Don Quixote was born in a tumultuous time. Christian Europe had taken back the Spanish peninsula and the European continent was transforming from warring fiefdoms with knights wielding swords to warring nation-states with infantry wielding pikes.
When Cervantes created the timeless “Man of La Mancha” (1605) in Habsburg Spain, tales of knights and courtly love which had been the exclusive form of secular entertainment for a thousand years were losing their relevance. Such courtly tales equated love with intense emotion and dialogue, inspiring the hero to deeds of honor.
The “fireside confession of love” is a standard, set-piece in knightly stories of courtly love. “Star Wars” includes a heavy dose of chivalric themes and provides the best cinematic example of this “lovers-at-fireside” trope. Try to ignore the cringy, awkward chemistry between these two distractingly beautiful actors.
Don Quixote is thus a literary burlesque of chivalric romance and makes Quixote a tragic figure seeking individual salvation as a Man of Honor in a time of community collapse. In such a world Don Quixote appears demented, but I believe Cervantes means for Quixote to represent the last sane man in a world gone mad.
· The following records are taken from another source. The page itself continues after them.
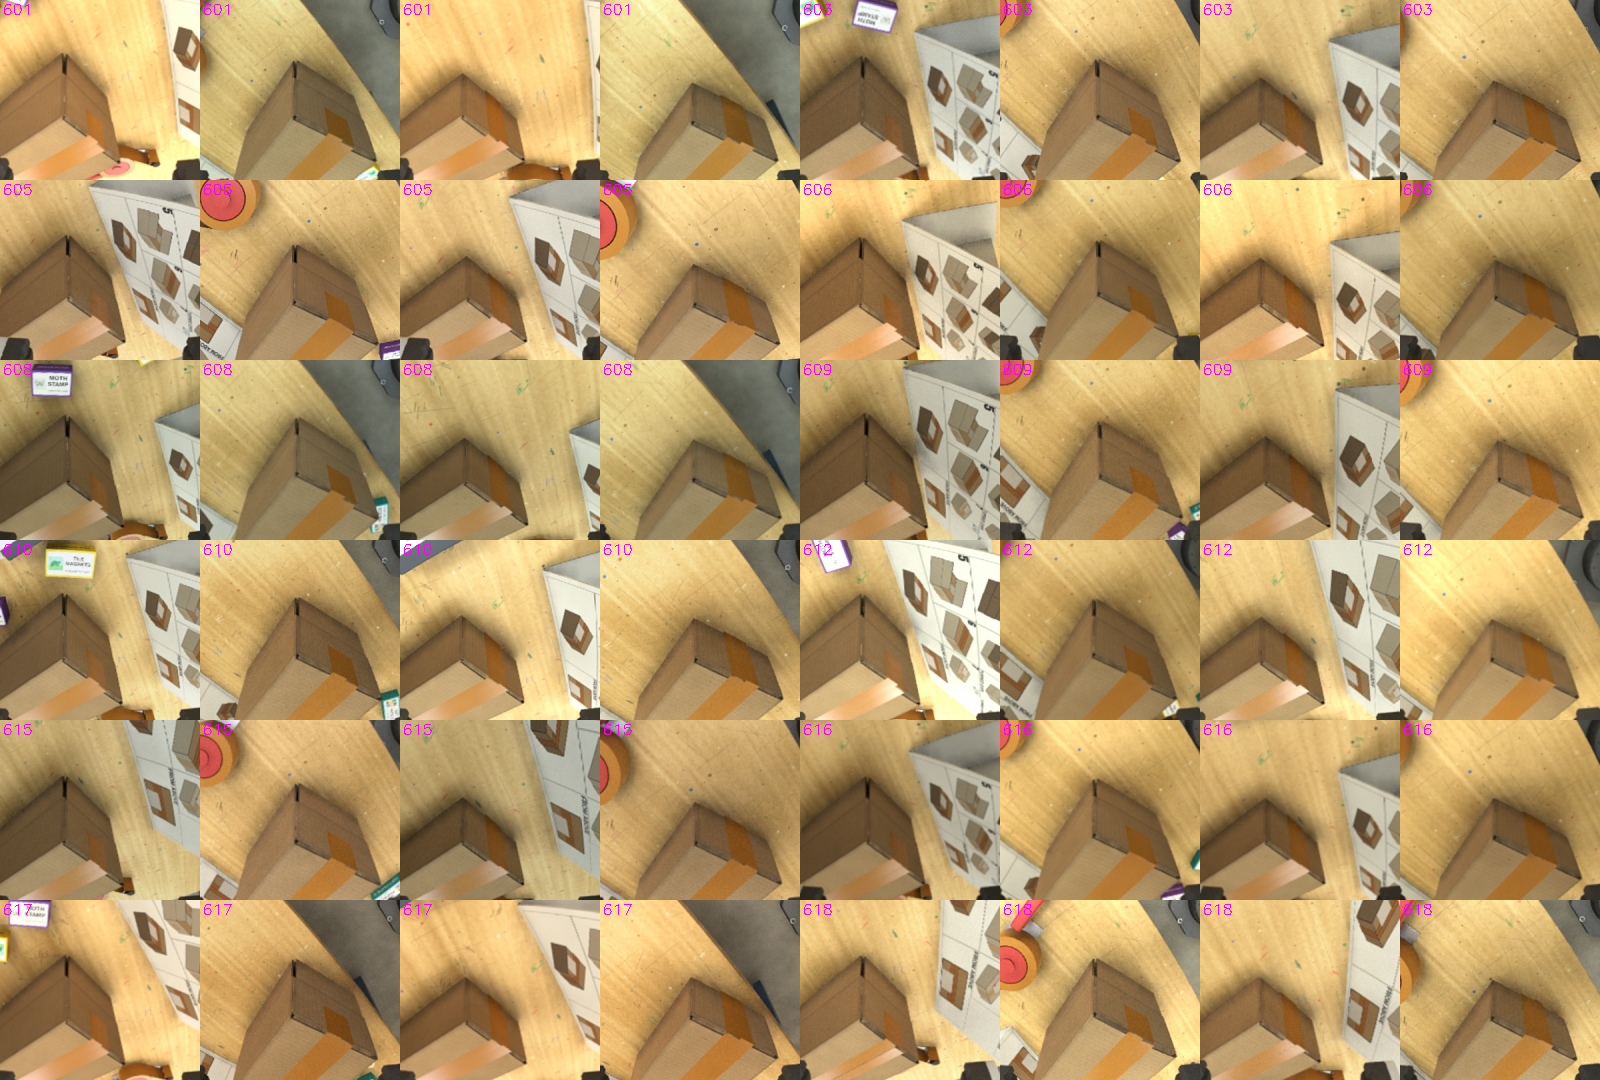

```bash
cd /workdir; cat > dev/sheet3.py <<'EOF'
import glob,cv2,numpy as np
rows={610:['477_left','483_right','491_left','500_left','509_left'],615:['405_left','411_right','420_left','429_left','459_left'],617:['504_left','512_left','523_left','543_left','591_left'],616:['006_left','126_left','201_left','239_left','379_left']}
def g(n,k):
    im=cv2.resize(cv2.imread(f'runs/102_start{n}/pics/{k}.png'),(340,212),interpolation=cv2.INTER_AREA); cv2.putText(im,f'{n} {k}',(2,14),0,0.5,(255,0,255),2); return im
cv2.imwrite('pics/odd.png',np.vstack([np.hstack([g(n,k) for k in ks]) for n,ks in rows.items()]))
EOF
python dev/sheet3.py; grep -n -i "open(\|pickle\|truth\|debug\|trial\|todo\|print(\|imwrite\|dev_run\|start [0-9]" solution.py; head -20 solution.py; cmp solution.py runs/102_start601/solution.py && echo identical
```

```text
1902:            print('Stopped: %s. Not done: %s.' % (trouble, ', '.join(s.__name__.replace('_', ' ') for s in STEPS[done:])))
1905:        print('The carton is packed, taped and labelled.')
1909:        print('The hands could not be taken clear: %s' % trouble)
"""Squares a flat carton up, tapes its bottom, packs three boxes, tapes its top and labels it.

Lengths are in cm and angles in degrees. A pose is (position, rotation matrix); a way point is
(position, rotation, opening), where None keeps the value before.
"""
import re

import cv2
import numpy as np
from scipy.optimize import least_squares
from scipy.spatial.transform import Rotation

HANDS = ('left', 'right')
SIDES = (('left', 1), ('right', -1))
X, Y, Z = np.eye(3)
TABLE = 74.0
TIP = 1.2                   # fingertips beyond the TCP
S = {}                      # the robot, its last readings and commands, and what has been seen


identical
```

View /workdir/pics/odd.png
This tragic interpretation of Quixote is, I respectfully suggest, the one that inspired Richard Strauss’ eponymous 1897 tone poem.
Strauss’s Don Quixote
Richard Strauss was a musical storyteller and prolific composer of operas and tone poems like Don Quixote. Although out of fashion, orchestral tone poems are essentially soundtracks to familiar tales, with individual instruments acting as characters telling the story.
BPO Principal cellist Roman Mekinulov portrayed our doomed hero and BPO violist Caroline Gilbert his faithful squire Sancho Panza. Music Director JoAnn Falletta introduced the musical narrative in her friendly, conversational style and the BPO gave an exemplary performance.
Mekinulov’s warm cello was a hero worth believing in and Gilbert’s sympathetic, trilling viola was never far away. Dissonant flutter-tonguing brass emulated bleating sheep and a steam-punk “wind machine” was employed to great effect.
The Spanish-themed concert opened with Rapsodie Espagnol (1907), which lacked energy and felt under-rehearsed. That said, the woodwinds were a highlight, executing Ravel’s demanding score in fine form.